I don't know if I'd so much call it "recovery." That makes it seem like anxiety is something you have or don't have. I feel like my anxiety is part of my personality and it doesn't really have an on/off switch, it's on a dimmer. Can anxiety be dimmed to the point where you're not symptomatic? Absolutely.
I've always had a very anxious personality, but about three and a half years ago, I started having panic attacks and became very health anxious. My doctor prescribed Xanax and suggested I see a therapist. I did find one, and even though I had insurance that covered mental health at the time, I chose instead to go to a school of psychology where the therapists were students in their final year, earning their clinical hours. The only difference between my therapist and and one offered through my health insurance was that she was not licensed—but big deal. I paid out of pocket, but they did charge on a sliding scale and did not even accept insurance. Still, sessions were $60 per hour, and it WAS a sacrifice of both money and time, but it was worth it. I don't know where you live (I live in Los Angeles), but if you can find a school of psychology, it might solve your insurance catch-22.

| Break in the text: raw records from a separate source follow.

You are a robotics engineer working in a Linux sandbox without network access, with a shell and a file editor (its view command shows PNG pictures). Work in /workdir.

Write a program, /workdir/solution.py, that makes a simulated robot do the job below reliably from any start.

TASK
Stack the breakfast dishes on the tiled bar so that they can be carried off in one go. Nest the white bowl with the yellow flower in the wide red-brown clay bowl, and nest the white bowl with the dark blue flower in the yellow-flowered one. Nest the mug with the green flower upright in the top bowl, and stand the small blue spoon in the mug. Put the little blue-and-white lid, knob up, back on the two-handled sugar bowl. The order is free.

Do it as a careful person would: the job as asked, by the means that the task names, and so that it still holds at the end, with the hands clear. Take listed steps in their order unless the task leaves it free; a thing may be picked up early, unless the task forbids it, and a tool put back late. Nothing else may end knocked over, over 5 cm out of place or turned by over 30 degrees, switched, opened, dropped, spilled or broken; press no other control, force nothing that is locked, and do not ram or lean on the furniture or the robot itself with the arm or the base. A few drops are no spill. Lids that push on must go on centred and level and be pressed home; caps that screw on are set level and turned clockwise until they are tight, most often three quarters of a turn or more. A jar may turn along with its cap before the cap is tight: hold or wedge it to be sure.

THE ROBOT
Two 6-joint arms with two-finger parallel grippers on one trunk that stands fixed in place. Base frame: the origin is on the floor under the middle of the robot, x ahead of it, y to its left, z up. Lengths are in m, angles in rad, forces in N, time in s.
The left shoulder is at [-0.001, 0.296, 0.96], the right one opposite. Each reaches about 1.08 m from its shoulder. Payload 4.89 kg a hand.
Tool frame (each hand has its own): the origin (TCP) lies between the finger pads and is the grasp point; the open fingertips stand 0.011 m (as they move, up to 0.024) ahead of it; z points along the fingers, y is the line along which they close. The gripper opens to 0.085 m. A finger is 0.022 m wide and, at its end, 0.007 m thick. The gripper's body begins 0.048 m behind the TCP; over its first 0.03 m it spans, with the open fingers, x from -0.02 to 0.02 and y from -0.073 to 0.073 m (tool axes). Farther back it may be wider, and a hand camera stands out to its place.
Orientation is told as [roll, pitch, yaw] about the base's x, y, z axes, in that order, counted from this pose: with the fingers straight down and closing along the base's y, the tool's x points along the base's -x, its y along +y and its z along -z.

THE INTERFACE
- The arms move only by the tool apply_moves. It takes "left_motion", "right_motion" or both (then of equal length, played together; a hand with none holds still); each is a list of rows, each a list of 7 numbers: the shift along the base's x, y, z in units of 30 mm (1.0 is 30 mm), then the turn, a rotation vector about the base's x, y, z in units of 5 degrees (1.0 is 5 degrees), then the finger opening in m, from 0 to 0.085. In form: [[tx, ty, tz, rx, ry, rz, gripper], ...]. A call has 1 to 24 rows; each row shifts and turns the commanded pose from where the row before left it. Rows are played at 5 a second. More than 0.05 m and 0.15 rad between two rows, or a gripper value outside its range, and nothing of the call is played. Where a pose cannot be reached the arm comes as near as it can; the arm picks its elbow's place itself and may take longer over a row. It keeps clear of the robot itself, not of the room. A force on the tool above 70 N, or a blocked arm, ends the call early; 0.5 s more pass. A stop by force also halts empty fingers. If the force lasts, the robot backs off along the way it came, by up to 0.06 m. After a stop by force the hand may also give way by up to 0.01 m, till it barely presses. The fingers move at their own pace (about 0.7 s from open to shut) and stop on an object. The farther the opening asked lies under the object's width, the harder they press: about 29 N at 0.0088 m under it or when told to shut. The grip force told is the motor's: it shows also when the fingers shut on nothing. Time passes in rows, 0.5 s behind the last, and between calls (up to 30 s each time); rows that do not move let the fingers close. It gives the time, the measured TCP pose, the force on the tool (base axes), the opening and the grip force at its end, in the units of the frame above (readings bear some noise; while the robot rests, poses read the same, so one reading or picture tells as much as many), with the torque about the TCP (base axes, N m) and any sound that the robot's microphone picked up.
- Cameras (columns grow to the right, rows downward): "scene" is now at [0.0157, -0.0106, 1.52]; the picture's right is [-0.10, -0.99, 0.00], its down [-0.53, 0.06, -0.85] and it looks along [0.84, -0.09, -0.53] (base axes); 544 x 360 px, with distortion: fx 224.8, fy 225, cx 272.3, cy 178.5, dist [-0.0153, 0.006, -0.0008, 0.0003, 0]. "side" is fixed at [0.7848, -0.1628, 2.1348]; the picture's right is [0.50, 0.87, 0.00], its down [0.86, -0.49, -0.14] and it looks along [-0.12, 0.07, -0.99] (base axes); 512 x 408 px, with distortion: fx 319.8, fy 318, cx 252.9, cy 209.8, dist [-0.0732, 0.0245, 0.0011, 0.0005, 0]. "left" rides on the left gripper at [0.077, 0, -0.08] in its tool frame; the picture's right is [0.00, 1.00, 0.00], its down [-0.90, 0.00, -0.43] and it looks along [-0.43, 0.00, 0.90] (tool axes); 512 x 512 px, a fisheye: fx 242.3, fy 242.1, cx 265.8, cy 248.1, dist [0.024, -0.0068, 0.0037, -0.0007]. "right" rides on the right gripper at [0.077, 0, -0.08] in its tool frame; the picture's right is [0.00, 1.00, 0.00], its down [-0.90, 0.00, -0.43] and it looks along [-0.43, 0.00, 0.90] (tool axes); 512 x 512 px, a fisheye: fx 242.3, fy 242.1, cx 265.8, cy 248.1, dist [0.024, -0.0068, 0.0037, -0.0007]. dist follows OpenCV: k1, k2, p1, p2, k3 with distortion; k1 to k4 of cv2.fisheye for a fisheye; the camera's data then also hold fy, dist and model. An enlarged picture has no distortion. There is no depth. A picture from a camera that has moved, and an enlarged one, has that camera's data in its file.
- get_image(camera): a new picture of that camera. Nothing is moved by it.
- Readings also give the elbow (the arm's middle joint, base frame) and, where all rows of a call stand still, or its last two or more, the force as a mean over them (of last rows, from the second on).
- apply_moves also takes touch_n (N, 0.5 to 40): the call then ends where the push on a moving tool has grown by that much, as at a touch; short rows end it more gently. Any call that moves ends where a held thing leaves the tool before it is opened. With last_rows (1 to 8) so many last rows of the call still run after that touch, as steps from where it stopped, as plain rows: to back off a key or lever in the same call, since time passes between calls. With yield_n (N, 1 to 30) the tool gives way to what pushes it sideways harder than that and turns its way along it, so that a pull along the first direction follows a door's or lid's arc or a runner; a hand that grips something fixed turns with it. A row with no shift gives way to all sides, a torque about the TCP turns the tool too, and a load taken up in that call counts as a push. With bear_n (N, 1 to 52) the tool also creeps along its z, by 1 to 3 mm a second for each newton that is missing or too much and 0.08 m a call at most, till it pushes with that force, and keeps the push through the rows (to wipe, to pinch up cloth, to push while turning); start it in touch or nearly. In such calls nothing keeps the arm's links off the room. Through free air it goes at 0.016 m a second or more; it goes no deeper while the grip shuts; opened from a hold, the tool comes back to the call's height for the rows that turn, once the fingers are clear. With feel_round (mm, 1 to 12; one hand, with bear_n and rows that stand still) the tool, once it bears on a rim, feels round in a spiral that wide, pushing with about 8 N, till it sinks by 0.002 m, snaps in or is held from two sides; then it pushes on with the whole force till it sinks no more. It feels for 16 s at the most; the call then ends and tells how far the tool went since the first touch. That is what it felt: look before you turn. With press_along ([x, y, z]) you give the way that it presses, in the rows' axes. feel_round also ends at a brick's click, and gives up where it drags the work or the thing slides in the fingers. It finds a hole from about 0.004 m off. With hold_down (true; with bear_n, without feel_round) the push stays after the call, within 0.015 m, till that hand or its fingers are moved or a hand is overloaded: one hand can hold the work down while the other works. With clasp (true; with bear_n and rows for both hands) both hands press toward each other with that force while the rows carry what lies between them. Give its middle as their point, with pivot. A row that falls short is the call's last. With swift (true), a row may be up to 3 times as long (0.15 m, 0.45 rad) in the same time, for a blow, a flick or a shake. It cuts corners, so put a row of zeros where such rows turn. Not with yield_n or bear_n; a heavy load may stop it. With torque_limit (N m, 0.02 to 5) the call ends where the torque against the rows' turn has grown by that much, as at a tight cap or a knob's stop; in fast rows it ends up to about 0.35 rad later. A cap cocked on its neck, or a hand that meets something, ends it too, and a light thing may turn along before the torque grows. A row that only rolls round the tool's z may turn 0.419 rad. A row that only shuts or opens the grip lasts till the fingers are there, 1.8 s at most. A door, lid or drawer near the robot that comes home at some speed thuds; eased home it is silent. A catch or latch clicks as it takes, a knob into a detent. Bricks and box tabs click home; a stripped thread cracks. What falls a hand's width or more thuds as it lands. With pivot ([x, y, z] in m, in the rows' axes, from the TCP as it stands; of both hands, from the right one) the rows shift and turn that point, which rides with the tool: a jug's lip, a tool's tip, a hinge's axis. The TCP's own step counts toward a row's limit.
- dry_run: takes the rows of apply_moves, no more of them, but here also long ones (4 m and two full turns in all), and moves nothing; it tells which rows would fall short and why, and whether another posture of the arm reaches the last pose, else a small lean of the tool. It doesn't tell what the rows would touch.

There were two really important things I learned during that time that helped me get better:
One was learning that all of the physical anxiety symptoms I had were exactly that—symptoms of anxiety, not some deadly disease, and that by reacting fearfully (by jumping onto google, by running to the doctor, but interpreting everything I felt in my body as something sinister), I was only prolonging the problem. I think very often we just really want that unpleasant symptom to go away and THEN we'll stop worrying about it, but the opposite is actually true—we have to stop worrying about it so much and then it'll slowly go away—it's literally a matter of, when you feel that scary sensation to NOT react over it. Is that a natural feeling? No, but it gets easier the more you do it. "Getting over" health anxiety is just about getting your stress levels down to where the body is no longer reactive. From the time of my first ER visit to the last time I ran to the doctor in fear was about nine months. I still get the occasional symptom but I know now that it's just stress.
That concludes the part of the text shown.